Arrays of platinum (faradaic) and anodized, sintered tantalum pentoxide (capacitor) electrodes were implanted bilaterally in the subdural space of the parietal cortex of the cat. Two weeks after implantation both types of electrodes were pulsed for seven hours with identical waveforms consisting of controlled-current, chargebalanced, symmetric, anodic-first pulse pairs, 400 μsec/phase and a charge density of 80–100 μC/cm2 (microcoulombs per square cm) at 50 pps (pulses per second). One group of animals was sacrificed immediately following stimulation and a second smaller group one week after stimulation. Tissues beneath both types of pulsed electrodes were damaged, but the difference in damage for the two electrode types was not statistically significant. Tissue beneath unpulsed electrodes was normal. At the ultrastructural level, in animals killed immediately after stimulation, shrunken and hyperchromic neurons were intermixed with neurons showing early intracellular edema. Glial cells appeared essentially normal. In animals killed one week after stimulation most of the damaged neurons had recovered, but the presence of shrunken, vacuolated and degenerating neurons showed that some of the cells were damaged irreversibly. It is concluded that most of the neural damage from stimulations of the brain surface at the level used in this study derives from processes associated with passage of the stimulus current through tissue, such as neuronal hyperactivity rather than electrochemical reactions associated with current injection across the electrode-tissue interface, since such reactions occur only with the faradaic electrodes.

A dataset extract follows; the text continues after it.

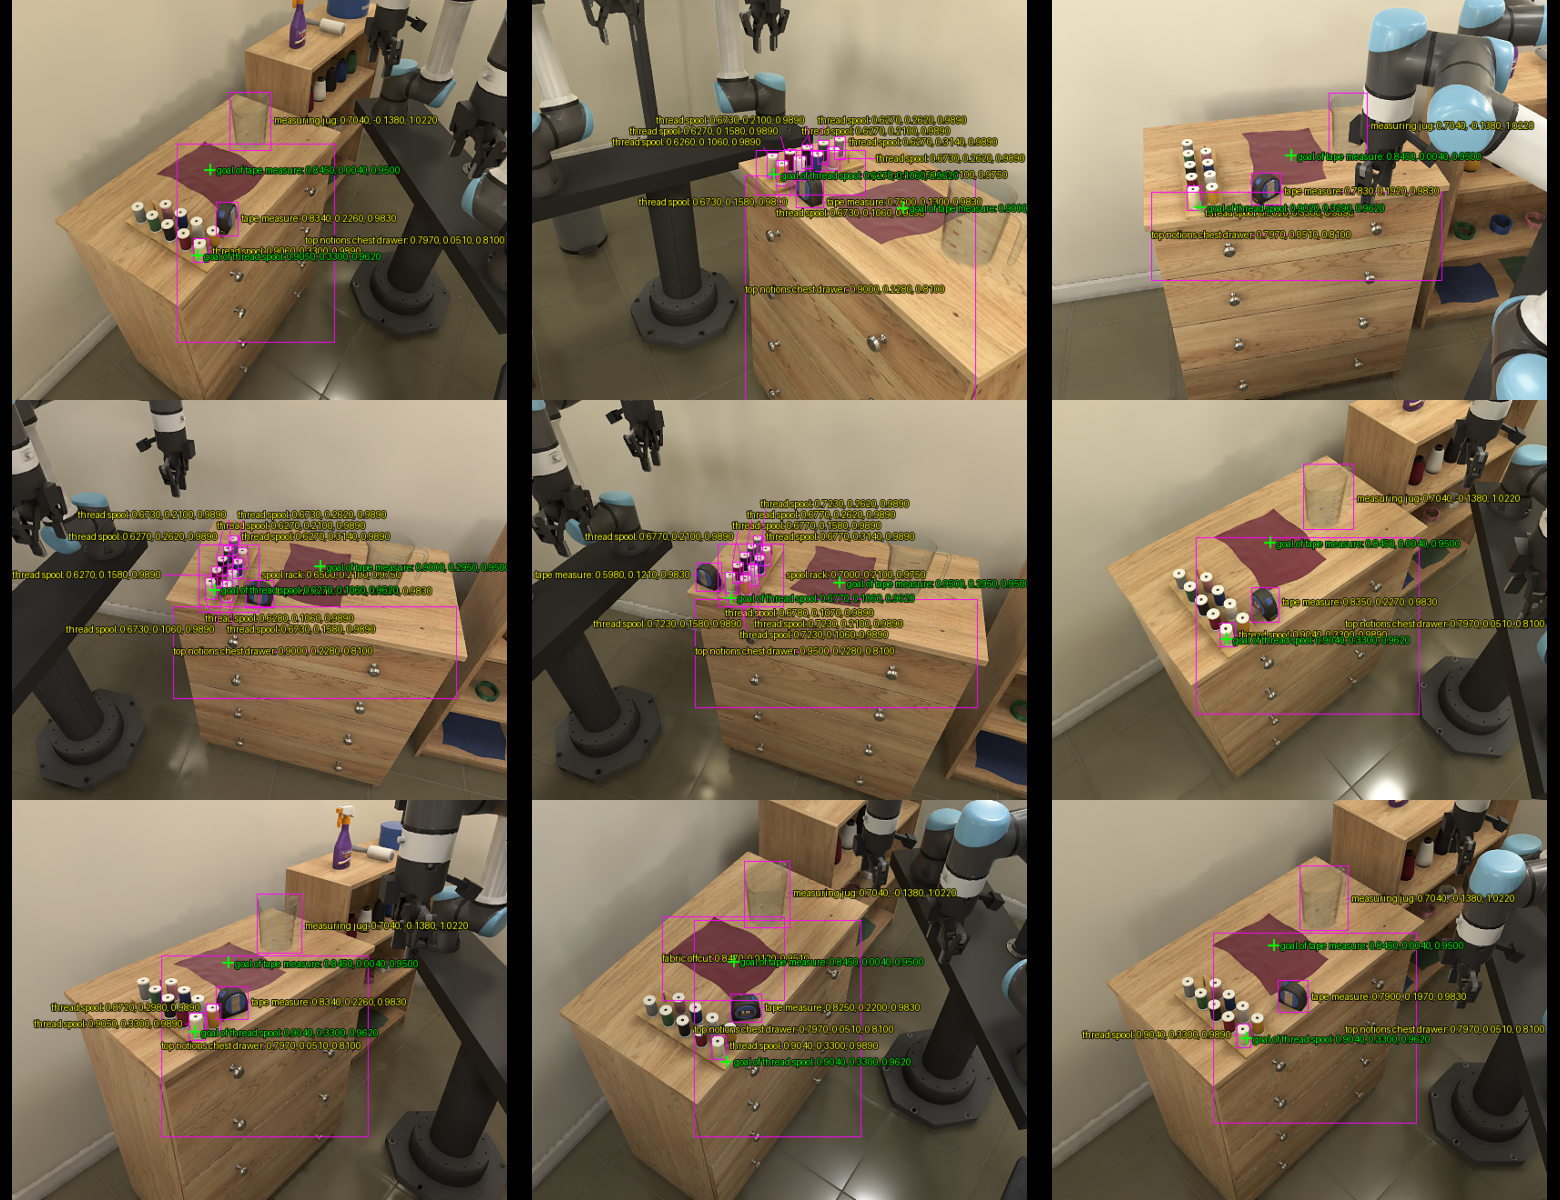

A characterization of the effects on neuronal excitability due to prolonged microstimulation with chronically implanted microelectrodes

Localized, long-lasting stimulation-induced depression of neuronal excitability (SIDNE) is a consequence of prolonged, high-frequency microstimulation in the central nervous system (CNS). It represents a persisting refractory state in the neurons and axons near the stimulating microelectrode, that occurs in the absence of histologically detectable tissue injury. It does not involve a change in synaptic efficacy and, in this respect, it differs from the more familiar phenomenon of long-term depression (LTD). Although SIDNE is ultimately reversible (after several days), it must be taken into account in the design of neural prostheses based on microstimulation in the central nervous system and in animal studies that require prolonged microstimulation in the CNS. In this study, we have characterized the phenomenon, using as the paradigm, iridium microelectrodes implanted chronically in the cats posteroventral cochlear nucleus. Although the SIDNE may persist for several days after the end of the stimulation protocol, it does not become more severe from day to day when the stimulation protocol is repeated on successive days. The severity of the SIDNE is strongly dependent upon both the instantaneous frequency and the duty cycle of the electrical stimulation. The character of the SIDNE, including its localization to the immediate vicinity of the stimulating microelectrodes, suggests that the phenomenon is a direct consequence of the prolonged electrical excitation of the neurons close to the microelectrode. The problem of designing microstimulation systems that allow high-frequency stimulation of a neural substrate, while minimizing SIDNE are discussed.